How to communicate workplace pension benefits to your employees

Group of employees

With Pension Awareness Day happening recently, now may be the ideal time to check in with your employees and help them fill any gaps in their pension knowledge.

By supporting your employees and educating them about workplace pension benefits you can help them prepare for their retirement and get the most out of the benefits you offer them.

This is often one of the most effective ways of retaining valuable team members and attracting new talent to your business.

Teaching your staff about their workplace pension may be especially helpful as a study by LV= (1) found that 23% of adults don’t know how much they are paying into a pension and 60% don’t know how to take money from their pension in a tax-efficient way at retirement.

Here are some effective ways to help your employees understand workplace pension benefits.

Start with the basics

Since the introduction of auto-enrolment, you must automatically enrol qualifying employees in a pension scheme whether they ask to be or not.

This was a remarkably positive change for many as it means that more people start building their retirement savings early.

That said, you might enrol qualifying employees with very little input from them, so some of them may not know that they are part of a pension scheme at all. And those that do know may not understand how the contributions work and what you as an employer pay into their pension.

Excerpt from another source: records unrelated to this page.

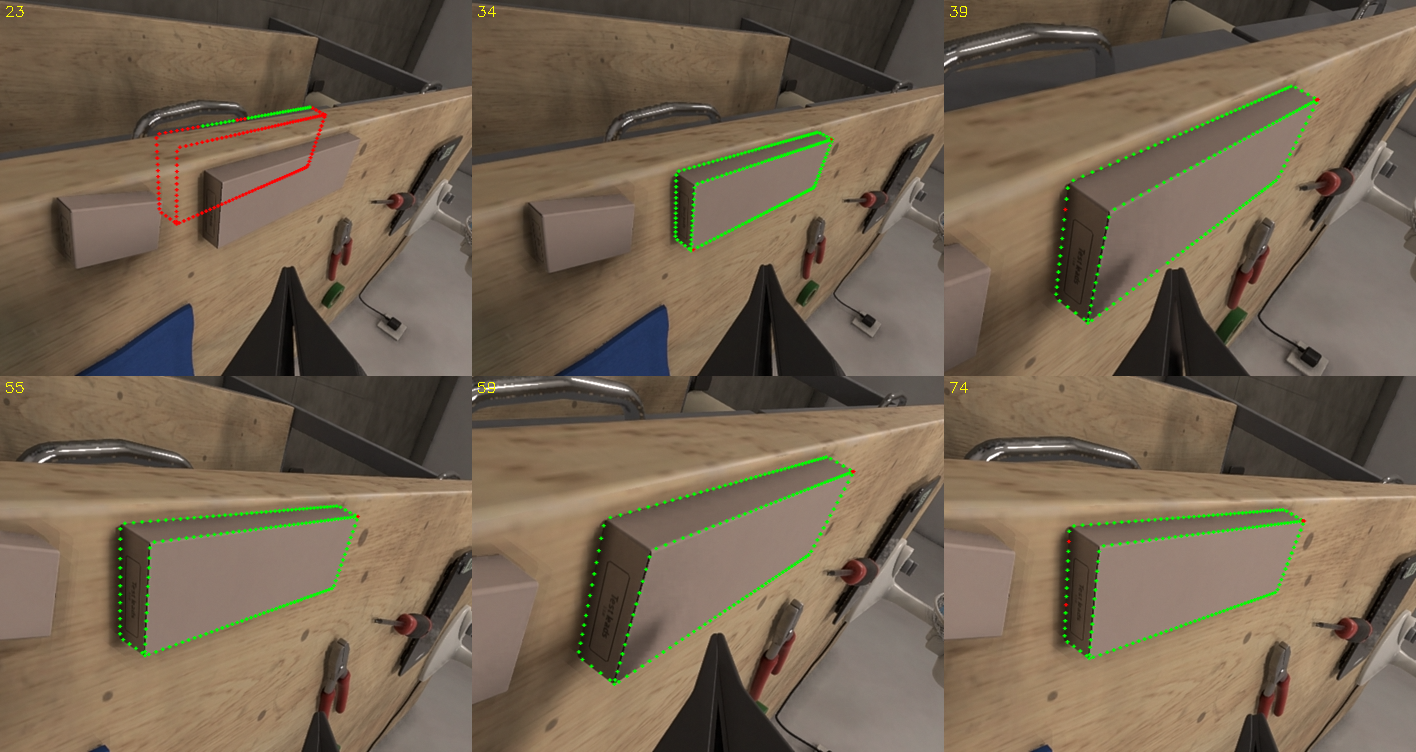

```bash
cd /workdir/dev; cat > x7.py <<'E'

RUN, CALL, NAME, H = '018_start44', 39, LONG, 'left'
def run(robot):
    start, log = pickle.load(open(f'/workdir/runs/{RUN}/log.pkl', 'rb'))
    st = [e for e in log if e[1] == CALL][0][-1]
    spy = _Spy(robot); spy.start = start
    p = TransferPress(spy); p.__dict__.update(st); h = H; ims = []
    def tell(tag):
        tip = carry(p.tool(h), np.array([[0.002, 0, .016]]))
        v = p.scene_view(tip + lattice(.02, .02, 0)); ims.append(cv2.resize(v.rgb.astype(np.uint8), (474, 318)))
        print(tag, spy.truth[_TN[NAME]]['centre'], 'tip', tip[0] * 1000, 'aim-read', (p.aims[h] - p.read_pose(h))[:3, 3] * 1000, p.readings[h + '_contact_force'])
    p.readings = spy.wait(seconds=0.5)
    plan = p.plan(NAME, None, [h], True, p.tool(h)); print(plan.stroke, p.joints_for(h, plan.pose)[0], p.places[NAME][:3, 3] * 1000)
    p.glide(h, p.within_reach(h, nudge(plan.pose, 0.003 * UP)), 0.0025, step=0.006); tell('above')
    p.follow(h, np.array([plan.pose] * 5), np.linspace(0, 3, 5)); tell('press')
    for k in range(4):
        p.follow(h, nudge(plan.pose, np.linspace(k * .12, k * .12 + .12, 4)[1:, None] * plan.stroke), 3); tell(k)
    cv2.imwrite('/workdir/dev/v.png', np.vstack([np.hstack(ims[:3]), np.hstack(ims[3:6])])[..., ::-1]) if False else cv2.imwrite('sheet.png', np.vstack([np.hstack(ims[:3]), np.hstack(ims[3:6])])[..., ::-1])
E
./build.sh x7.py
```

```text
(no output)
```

As such, it may be a good idea to start with the basics.

Let your employees know that you automatically enrol them in your workplace pension scheme provided they:

  • Work in the UK
  • Are not already part of a suitable workplace pension scheme
  • Are at least 22 years old, and younger than State Pension Age – there are plans to extend auto-enrolment to those aged 18 and older in the future
  • Earn more than £10,000 a year in the 2023/2024 tax year – this earnings threshold will also be abolished by a future finance bill.

Additionally, explain that a minimum contribution of 5% is normally deducted from their qualifying earnings – any earnings more than £6,240 in the 2023/2024 tax year. As their employer, you must contribute a minimum of 3% of their qualifying earnings too.

You may decide to contribute more than the minimum required by law and, if this is the case, it’s a good idea to share this information with your employees too.

Explain the tax benefits

The tax relief that your employees receive on their pension contributions can be incredibly valuable, but many people don’t fully understand how it works.

Consequently, they may not know how to make the most of tax relief, particularly if they are a higher- or additional-rate taxpayer.

Explain to your employees that they benefit from 20% tax relief at source on pension contributions, meaning a £100 contribution effectively “costs” £80.

To add to this, higher-rate taxpayers can claim an extra 20% tax relief, and additional-rate taxpayers can claim another 25%. However, your employees must claim this through self-assessment.

Additionally, funds in a pension may fall outside of their estate for Inheritance Tax (IHT) purposes.

By educating your employees about these tax benefits, you can demonstrate how increasing pension contributions may help them build their retirement savings faster. Some may also find that they can use their pension to pass wealth to their family more tax-efficiently.

Give them control of their pension savings

Once you have shared the basics of how their pension works, it may be useful to give your employees the knowledge they need to exercise more control over their retirement savings.

A good place to start is to explain how to increase their pension contributions, and what the potential benefits of this are. You may also want to give them information about choosing where their pension is invested as this is a significant knowledge gap for many people.

Many workplace pensions have a variety of funds that members can select, but your employees may not realise they have such a choice if you don’t tell them.

Even when they do know, according to the Financial Services Compensation Scheme (FSCS) (2), only 44% of people feel confident choosing and managing their personal pension scheme.

This may be because they do not realise that their pension provider invests the funds in the first place.

Also, they may not have the knowledge to make informed decisions about how to invest their pension savings. As such, explaining how their pension savings are invested and how they can adjust this may be beneficial. They may also require some support when choosing specific investments.

Offer them the opportunity to attend pension workshops

By teaching your employees about their workplace pension, you can help them understand the value of the scheme and encourage them to take a more active interest.

However, offering them access to more extensive support may boost their retirement planning even further.

Our pension workshops are an excellent resource that give your employees personalised advice as they approach retirement. So, you can continue supporting your employees now and when they eventually exit the business.

Get in touch

Educating your employees as they prepare for retirement is one of the best ways to support them. We can provide the tools you need to do this.

Email or call us on 01454 632 495.

Please note

This blog is for general information only and does not constitute advice. The information is aimed at retail clients only.

A pension is a long-term investment not normally accessible until 55 (57 from April 2028). The fund value may fluctuate and can go down, which would have an impact on the level of pension benefits available. Past performance is not a reliable indicator of future results.

The tax implications of pension withdrawals will be based on your individual circumstances. Thresholds, percentage rates and tax legislation may change in subsequent Finance Acts.